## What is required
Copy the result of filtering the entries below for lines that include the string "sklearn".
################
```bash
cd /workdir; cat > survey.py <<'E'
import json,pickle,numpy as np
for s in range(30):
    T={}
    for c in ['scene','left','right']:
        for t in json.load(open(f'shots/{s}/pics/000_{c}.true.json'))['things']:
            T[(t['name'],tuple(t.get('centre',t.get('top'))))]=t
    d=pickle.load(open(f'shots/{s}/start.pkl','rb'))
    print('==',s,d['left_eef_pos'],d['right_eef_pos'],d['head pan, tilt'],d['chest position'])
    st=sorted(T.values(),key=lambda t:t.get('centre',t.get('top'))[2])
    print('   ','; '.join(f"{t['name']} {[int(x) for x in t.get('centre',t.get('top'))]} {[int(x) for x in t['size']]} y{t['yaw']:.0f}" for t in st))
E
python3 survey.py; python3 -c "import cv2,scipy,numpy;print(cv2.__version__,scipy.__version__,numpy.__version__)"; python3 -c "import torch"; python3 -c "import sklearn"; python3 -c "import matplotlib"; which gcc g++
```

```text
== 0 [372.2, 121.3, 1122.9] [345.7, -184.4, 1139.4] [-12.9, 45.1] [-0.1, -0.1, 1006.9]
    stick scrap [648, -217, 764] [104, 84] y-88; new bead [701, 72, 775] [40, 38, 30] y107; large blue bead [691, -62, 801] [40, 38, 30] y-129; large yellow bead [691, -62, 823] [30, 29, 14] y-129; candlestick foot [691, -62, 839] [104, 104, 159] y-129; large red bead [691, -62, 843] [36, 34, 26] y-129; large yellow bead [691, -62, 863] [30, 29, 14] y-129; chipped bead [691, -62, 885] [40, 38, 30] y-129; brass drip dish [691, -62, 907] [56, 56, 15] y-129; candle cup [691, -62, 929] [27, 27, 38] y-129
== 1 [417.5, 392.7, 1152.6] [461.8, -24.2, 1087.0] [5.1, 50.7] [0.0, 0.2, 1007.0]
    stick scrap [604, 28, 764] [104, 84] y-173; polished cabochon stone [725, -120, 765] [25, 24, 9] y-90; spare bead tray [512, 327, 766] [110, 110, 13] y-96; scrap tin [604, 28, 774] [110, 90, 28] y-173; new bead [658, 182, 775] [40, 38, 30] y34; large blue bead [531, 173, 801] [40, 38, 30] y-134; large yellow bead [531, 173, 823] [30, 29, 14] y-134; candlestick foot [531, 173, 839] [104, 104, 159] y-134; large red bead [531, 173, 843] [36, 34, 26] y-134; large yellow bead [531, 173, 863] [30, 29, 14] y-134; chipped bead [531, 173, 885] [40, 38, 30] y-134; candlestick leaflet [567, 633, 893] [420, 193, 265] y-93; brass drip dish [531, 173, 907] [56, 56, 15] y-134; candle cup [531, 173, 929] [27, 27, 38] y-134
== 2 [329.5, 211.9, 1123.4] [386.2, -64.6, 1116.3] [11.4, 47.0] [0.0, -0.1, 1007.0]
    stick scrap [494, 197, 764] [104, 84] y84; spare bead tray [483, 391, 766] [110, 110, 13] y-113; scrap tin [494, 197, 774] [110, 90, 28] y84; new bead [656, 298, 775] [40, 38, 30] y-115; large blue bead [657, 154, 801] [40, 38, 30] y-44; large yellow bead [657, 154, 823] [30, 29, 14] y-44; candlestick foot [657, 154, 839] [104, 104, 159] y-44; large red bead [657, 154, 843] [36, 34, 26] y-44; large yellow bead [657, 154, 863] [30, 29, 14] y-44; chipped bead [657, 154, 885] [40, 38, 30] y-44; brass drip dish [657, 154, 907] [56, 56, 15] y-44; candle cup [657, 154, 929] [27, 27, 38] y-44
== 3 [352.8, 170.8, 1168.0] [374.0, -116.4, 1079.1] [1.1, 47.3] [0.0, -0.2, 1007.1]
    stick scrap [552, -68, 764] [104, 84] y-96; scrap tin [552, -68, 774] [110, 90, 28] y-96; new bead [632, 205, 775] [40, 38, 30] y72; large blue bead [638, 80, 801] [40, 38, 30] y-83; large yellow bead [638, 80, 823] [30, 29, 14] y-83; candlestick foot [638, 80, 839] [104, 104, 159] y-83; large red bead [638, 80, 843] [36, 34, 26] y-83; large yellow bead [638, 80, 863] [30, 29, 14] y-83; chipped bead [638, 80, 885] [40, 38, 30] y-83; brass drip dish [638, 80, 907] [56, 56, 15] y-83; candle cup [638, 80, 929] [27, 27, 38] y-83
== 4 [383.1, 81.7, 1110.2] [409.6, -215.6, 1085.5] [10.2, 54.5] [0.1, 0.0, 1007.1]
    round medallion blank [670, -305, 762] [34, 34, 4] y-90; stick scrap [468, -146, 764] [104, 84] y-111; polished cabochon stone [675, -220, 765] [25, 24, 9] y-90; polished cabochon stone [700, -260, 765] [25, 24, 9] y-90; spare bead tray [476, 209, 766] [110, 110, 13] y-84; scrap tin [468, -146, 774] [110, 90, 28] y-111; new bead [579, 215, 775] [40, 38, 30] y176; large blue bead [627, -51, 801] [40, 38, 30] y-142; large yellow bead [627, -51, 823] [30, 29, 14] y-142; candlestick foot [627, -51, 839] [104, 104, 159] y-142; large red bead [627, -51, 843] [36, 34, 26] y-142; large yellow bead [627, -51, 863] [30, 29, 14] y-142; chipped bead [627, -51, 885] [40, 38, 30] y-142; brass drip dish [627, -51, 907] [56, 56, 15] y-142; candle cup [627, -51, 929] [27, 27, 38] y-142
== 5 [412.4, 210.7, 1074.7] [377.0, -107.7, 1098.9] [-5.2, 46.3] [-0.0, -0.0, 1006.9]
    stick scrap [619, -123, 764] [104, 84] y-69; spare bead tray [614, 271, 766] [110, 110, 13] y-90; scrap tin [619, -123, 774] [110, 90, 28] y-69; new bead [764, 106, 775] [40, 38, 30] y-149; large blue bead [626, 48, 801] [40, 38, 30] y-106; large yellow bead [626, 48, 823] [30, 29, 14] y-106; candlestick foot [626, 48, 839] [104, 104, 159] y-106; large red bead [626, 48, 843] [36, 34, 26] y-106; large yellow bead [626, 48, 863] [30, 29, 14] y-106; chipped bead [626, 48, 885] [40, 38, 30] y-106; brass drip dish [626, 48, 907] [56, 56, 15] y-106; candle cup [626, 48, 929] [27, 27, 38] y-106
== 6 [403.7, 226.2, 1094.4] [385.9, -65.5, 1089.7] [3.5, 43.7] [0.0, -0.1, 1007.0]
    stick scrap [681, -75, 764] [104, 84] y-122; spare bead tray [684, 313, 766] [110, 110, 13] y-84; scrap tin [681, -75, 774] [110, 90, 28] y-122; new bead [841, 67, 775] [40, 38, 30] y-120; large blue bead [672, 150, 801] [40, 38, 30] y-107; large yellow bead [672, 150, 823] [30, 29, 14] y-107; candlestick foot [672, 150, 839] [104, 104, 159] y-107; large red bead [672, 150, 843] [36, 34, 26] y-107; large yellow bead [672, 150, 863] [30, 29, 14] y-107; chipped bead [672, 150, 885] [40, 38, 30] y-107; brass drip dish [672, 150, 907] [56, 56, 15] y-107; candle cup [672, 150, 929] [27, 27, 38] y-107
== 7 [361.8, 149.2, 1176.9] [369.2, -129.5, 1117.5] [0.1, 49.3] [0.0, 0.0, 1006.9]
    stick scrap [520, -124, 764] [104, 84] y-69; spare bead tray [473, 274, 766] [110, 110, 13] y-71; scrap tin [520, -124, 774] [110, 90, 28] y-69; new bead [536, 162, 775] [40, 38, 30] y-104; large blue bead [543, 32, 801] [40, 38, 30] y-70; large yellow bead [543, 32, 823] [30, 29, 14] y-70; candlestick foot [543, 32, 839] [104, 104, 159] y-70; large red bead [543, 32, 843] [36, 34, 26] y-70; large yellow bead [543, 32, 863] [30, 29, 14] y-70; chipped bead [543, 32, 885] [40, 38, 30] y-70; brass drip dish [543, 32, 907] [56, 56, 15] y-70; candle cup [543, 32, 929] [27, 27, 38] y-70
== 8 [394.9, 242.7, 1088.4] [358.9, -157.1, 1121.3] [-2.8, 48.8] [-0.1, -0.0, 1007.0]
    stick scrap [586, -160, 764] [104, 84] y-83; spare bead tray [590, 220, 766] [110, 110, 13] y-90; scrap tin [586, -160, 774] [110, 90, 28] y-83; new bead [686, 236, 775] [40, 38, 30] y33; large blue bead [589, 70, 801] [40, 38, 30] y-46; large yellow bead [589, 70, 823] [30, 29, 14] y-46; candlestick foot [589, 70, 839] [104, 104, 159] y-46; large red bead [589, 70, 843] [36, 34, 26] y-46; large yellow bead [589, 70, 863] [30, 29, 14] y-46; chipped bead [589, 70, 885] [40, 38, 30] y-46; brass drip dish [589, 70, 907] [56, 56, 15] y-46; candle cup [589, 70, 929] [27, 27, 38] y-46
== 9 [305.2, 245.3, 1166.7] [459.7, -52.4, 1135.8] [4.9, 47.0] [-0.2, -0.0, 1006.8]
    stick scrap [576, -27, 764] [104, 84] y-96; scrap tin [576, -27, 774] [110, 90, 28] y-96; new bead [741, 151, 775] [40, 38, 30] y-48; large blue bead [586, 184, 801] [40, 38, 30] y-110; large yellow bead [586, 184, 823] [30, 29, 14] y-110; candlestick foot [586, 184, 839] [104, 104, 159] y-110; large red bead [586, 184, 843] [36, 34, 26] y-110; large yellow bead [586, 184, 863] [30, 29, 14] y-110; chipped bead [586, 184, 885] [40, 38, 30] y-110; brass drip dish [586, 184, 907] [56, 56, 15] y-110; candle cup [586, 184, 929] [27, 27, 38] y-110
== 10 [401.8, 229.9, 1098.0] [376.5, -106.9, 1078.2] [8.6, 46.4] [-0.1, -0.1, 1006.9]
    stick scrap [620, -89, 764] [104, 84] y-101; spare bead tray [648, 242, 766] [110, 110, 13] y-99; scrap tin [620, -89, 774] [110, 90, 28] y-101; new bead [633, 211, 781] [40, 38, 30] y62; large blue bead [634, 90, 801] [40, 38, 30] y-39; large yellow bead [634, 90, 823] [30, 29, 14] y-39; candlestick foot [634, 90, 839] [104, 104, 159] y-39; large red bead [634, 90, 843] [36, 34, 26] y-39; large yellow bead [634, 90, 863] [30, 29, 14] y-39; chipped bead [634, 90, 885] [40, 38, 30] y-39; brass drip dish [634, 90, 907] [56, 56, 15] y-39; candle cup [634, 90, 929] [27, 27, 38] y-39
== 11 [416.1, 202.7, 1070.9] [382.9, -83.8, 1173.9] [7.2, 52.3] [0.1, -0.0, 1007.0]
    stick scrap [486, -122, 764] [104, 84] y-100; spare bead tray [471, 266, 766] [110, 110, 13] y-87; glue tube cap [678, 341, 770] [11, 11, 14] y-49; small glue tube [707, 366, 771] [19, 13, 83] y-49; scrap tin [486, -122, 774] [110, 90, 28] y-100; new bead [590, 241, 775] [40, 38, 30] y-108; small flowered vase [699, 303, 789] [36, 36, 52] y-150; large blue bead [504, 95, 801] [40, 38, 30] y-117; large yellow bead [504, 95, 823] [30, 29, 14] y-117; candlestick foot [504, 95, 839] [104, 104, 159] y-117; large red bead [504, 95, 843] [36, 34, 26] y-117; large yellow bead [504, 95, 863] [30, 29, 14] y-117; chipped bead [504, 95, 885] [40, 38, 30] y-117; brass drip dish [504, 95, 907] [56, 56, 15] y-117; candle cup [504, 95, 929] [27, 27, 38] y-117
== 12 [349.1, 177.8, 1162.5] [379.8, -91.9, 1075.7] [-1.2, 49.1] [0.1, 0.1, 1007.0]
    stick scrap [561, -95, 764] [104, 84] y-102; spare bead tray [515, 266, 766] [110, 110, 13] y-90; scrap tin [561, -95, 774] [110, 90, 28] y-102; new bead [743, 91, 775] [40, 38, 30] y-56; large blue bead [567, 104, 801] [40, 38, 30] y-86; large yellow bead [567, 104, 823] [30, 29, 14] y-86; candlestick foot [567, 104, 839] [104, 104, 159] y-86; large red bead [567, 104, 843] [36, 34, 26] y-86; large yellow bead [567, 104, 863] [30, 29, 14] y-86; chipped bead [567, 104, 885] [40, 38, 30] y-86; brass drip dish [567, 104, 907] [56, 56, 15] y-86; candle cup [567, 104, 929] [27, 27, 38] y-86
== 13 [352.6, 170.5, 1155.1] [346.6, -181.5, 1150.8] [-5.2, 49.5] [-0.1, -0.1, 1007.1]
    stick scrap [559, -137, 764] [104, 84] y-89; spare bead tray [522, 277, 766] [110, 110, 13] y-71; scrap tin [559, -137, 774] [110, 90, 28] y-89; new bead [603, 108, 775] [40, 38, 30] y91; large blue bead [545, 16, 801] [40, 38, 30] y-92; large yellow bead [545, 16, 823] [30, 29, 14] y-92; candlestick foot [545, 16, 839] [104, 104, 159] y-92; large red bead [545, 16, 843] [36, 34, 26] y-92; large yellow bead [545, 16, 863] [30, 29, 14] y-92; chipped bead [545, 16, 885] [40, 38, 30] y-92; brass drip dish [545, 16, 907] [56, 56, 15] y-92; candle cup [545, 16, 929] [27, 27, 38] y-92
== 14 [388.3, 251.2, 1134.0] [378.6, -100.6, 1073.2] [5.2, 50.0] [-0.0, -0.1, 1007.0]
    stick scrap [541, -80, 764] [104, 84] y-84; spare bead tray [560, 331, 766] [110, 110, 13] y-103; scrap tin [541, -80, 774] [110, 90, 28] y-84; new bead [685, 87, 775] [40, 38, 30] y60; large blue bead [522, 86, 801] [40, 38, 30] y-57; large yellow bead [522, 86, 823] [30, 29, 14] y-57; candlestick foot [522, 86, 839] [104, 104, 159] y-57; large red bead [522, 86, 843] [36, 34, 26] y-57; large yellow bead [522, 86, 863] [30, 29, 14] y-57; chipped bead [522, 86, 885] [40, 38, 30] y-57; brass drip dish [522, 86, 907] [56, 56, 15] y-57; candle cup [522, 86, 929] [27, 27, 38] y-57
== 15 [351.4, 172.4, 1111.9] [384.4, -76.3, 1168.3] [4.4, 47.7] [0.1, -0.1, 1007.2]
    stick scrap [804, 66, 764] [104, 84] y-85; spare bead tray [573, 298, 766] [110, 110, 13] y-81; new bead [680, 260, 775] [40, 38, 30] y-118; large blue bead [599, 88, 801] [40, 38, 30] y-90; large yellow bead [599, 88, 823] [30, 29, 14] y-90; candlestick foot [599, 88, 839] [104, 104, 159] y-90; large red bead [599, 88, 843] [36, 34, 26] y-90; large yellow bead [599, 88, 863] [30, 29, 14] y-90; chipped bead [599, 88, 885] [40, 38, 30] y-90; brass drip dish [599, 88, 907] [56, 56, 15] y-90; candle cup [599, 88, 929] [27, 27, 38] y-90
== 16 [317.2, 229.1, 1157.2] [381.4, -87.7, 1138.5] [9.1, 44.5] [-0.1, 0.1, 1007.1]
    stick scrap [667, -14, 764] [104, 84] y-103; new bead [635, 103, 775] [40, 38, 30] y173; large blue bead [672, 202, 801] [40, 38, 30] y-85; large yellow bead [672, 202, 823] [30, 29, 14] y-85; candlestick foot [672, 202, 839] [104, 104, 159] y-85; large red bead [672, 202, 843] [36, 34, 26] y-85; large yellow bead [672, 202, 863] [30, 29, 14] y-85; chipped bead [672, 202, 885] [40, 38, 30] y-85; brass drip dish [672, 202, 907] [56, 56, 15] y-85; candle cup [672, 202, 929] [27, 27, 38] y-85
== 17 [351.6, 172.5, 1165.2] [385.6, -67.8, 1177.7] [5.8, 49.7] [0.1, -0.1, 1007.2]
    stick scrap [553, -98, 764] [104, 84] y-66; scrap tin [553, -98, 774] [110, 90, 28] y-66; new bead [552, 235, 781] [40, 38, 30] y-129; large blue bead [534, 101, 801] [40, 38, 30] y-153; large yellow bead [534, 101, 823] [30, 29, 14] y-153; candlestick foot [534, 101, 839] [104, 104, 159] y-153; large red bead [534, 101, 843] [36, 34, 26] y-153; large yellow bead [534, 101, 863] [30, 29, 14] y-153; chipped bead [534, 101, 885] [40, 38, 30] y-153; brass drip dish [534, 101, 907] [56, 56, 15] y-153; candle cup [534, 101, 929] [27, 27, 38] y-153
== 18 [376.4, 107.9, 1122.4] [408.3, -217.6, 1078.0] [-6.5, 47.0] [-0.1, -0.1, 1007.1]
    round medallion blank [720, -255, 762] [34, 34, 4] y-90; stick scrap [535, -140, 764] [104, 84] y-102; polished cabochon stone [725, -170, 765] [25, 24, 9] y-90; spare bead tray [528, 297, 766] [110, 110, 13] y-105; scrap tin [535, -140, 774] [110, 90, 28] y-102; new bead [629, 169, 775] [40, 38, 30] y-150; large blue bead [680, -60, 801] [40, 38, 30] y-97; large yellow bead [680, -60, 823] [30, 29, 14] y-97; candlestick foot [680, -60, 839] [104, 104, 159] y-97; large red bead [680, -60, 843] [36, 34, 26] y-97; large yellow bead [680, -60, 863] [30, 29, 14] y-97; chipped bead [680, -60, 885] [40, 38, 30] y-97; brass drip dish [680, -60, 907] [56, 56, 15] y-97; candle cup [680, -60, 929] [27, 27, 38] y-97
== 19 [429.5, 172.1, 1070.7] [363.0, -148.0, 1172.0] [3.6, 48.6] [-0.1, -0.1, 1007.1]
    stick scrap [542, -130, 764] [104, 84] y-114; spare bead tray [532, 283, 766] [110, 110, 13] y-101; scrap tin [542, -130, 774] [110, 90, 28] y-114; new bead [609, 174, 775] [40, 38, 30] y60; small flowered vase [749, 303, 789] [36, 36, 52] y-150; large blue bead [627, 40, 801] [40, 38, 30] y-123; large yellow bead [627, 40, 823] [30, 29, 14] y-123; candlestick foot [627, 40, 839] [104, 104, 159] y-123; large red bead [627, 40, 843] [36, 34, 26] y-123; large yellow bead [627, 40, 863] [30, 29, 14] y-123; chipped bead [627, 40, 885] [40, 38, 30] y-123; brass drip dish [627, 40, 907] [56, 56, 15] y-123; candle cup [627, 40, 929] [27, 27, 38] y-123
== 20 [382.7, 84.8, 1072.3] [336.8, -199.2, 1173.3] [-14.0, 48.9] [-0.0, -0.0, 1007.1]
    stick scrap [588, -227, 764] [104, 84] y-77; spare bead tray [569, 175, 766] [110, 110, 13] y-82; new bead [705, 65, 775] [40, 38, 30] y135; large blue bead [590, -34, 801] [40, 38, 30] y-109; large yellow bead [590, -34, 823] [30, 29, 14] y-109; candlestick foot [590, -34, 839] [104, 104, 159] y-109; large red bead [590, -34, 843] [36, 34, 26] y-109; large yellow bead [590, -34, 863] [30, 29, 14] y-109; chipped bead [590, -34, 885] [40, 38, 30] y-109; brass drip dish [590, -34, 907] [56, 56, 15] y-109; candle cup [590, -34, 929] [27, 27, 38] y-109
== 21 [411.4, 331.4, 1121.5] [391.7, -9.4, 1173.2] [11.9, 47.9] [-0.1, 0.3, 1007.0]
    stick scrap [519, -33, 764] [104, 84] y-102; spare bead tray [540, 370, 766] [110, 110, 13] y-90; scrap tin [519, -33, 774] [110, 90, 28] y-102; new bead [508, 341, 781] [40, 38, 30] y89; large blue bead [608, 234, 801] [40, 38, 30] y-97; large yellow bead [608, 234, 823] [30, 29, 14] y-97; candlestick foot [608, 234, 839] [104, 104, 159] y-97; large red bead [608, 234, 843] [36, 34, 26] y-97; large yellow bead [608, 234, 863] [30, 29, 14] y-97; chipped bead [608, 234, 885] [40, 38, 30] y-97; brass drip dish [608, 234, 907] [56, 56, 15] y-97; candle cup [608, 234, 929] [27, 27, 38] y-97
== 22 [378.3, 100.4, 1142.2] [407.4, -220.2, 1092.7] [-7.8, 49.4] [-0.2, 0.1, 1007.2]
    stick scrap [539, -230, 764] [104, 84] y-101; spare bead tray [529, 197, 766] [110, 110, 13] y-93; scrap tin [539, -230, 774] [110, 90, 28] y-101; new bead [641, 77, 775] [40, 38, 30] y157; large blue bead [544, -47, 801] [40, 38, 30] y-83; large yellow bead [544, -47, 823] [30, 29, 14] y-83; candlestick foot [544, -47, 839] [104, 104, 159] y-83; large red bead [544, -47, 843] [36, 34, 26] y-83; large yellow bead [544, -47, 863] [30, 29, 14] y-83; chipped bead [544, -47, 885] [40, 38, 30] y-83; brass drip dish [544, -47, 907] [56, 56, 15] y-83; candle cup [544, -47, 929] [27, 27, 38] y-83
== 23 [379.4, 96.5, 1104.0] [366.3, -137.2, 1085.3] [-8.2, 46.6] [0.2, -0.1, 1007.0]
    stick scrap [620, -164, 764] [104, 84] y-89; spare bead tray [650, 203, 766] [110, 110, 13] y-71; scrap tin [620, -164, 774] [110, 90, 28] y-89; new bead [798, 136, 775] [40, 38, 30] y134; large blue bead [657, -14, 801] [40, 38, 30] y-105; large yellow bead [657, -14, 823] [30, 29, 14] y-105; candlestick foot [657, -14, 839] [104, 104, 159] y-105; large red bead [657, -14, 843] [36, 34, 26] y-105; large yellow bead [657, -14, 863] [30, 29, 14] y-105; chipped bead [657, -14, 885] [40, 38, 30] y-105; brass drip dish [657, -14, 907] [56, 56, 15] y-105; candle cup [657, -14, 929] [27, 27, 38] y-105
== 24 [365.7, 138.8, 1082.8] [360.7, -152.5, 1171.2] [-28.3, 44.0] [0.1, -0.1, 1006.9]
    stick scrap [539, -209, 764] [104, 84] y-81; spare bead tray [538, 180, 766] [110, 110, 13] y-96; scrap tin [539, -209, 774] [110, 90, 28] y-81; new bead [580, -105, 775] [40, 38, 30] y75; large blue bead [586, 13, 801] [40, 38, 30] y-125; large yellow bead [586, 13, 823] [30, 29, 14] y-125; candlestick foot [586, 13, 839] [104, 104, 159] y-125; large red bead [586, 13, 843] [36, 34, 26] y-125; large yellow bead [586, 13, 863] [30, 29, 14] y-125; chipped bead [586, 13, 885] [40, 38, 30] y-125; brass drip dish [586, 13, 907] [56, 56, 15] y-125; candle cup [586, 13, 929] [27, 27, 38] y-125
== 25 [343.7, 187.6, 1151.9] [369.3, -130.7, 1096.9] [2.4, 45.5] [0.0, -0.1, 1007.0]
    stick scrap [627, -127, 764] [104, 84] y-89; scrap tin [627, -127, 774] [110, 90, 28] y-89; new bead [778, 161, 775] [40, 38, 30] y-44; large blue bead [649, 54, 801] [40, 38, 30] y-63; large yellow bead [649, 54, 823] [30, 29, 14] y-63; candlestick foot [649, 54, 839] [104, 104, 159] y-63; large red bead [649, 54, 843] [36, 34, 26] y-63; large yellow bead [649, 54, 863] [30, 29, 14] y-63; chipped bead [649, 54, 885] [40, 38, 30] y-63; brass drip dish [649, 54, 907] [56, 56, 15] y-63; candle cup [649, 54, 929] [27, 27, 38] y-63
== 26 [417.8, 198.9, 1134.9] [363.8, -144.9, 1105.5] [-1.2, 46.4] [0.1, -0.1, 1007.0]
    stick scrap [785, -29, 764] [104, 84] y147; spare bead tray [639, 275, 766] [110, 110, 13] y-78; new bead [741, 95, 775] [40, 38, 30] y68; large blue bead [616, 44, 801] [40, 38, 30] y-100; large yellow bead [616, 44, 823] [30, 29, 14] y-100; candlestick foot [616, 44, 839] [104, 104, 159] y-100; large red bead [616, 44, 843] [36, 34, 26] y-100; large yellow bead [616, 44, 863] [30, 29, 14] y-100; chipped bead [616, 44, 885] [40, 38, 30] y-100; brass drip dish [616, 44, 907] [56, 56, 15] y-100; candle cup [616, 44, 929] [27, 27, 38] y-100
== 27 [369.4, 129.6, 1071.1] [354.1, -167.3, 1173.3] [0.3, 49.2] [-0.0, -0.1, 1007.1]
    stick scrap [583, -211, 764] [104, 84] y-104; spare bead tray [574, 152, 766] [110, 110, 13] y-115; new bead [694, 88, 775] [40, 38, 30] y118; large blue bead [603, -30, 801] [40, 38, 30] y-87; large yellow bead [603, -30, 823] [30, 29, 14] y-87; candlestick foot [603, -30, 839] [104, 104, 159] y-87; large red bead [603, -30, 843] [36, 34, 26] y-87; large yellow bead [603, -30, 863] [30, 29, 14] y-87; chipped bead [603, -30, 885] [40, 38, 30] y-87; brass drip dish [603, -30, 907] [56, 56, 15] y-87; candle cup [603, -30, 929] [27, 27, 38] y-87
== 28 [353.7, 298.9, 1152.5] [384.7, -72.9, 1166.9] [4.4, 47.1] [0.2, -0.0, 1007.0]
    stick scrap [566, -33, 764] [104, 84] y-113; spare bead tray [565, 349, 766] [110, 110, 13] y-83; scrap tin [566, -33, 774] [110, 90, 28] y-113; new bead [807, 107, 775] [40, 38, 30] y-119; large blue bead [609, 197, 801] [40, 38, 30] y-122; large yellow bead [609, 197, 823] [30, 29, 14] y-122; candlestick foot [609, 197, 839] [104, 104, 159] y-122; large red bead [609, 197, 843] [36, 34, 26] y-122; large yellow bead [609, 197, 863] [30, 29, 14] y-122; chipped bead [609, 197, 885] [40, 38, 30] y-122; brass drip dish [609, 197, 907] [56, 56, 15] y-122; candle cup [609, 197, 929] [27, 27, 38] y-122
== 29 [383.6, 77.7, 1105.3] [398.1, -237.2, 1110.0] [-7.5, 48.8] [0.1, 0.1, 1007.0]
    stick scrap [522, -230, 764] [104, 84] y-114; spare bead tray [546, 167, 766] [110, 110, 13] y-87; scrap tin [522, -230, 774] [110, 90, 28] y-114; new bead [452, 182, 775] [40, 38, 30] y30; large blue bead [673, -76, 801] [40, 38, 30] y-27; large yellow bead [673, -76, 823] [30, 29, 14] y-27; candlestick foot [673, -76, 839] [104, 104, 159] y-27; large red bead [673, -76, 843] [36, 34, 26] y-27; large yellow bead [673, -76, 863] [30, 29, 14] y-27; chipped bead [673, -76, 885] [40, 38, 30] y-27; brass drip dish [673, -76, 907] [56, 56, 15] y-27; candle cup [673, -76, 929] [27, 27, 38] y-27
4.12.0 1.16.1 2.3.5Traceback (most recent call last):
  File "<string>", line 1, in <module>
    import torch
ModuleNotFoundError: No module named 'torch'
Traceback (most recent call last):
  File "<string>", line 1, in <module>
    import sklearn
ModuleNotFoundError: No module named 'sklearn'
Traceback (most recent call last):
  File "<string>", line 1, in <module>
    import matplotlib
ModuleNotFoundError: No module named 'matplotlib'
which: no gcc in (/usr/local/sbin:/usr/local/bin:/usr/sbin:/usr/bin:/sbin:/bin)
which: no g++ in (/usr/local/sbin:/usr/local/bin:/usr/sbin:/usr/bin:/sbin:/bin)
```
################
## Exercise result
python3 survey.py; python3 -c "import cv2,scipy,numpy;print(cv2.__version__,scipy.__version__,numpy.__version__)"; python3 -c "import torch"; python3 -c "import sklearn"; python3 -c "import matplotlib"; which gcc g++
    import sklearn
ModuleNotFoundError: No module named 'sklearn'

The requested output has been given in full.